"Aquilo que não se exprime, se imprime." Anne Ancelin Schutzenberger
Anne Ancelin Schutzenberger, a French psychologist, developed a method based on various transgenerational studies, which she began to explore in depth in the 1950s while she was in the United States.
The issue of unconscious psychic transmissions between generations had been understood to a certain extent by Jung, among others, but it was Anne Ancelin who, starting from Josephine Hilgard’s statistical studies on family repetitions, combining the systemic theory of the Palo Alto school and Boszomenyi-Nagy’s analyses on invisible loyalties, was able to synthesise and propose a theoretical and practical model.

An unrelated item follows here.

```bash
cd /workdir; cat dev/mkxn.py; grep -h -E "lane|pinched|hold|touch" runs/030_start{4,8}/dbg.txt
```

Anne Ancelin proposes Henry Colomb’s genosociogram as a therapeutic tool that combines Edgar Moreno’s genogram and sociometry with Bert Hellinger’s graphic representation of the family constellation with its disorders and problems.
The work with the genosociogram or psychogenealogical tree is called psychogenealogy.
According to this method, traumas, secrets and conflicts experienced in a dramatic way can affect descendants through transgenerational transmission, who may become carriers of disorders, illnesses or strange and inexplicable behaviours. By increasing awareness of these transmissions, they help to break free from repetitions.
The objectives of psychogenealogy are:
- to talk about one’s life and clearly show the history of one’s current family and family of origin, highlighting the relationships between the different people who make it up;
- to place oneself in a transgenerational perspective and search for one’s roots and identity;
- to highlight the processes of transgenerational transmission and the phenomena of repetition;
- to understand the effects of unresolved grief and unspoken issues, and to understand situations such as that of the replacement child;
- highlight the different family roles and the rules that maintain them in order to understand the transactional modalities at play in that family.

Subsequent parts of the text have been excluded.